En treize albums (répartis en trois cycles), traversant les terres des légendes et des mythes que l'on nomme Turquie, Afrique ou Inde, Jean Dufaux a proposé au lecteur un récit sensuel oscillant entre le passé (Jade) et le présent (Kim). «Le 13e tome de "Djinn" refermé, il persiste une voix pour nous rappeler que le corps d'une femme restera toujours le pouvoir suprême devant lequel plient les hommes», explique Jean Dufaux, scénariste star prolifique.

Faire vivre l'histoire

Lancée en 2001 avec «La Favorite», la saga «Djinn» s'achève donc après avoir connu le succès. «Ce sont les hasards de l'édition. Je raconte des histoires et je suis heureux quand elles touchent le public. Mais je m'efforce toujours de me renouveler, d'éviter le confort et le conformisme. Tenter l'aventure, c'est ce qui me fait avancer», dit Jean Dufaux.
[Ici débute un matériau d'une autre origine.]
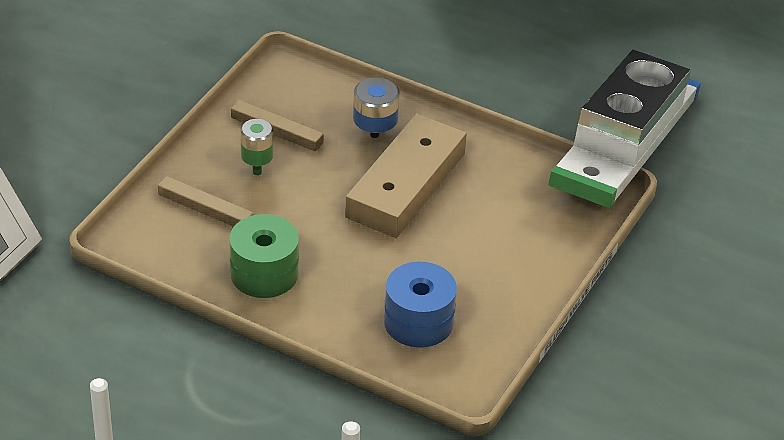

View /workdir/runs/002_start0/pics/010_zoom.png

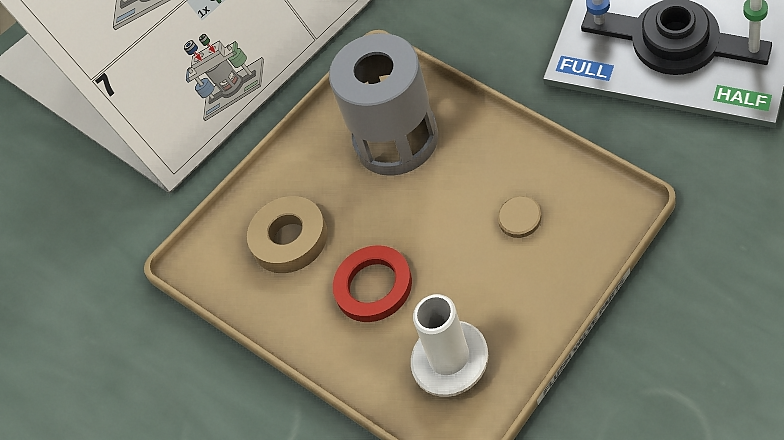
Pour Ana Mirallès, sa complice de «Djinn» depuis quinze ans, sa principale qualité est «de pouvoir te raconter une histoire et de te la faire vivre». Pour la dessinatrice espagnole, «Jean Dufaux est un envoûteur. Un homme qui a une compréhension infinie de tous les rapports humains».

«Je ne peux toujours pas lire mes albums»

C'est avec un «pincement au cœur» qu'elle clôt cette saga, l'histoire d'une quête d'identité très intense et aussi très surprenante». «"Djinn", ce n'est pas seulement de l'érotisme et de l'aventure. C'est aussi une fantastique histoire sur les sentiments humains», explique Ana Mirallès, qui avoue avoir changé en quinze ans et treize albums de «Djinn».

«Ma technique est restée la même. Mais avec l'expérience, j'ai appris comment faire les choses. Je suis donc moins hésitante. Par contre, je ne peux toujours pas lire mes albums. Je commence et j'abandonne vite car je ne vois que les défauts de mes dessins», dit-elle. À travers les yeux de Jade ou de sa petite-fille Kim, «Djinn» envoûte le lecteur. Cycle Ottoman (1 à 4), cycle Africa (5 à 9) et cycle India (10 à 13), elle se dévore d'une traite.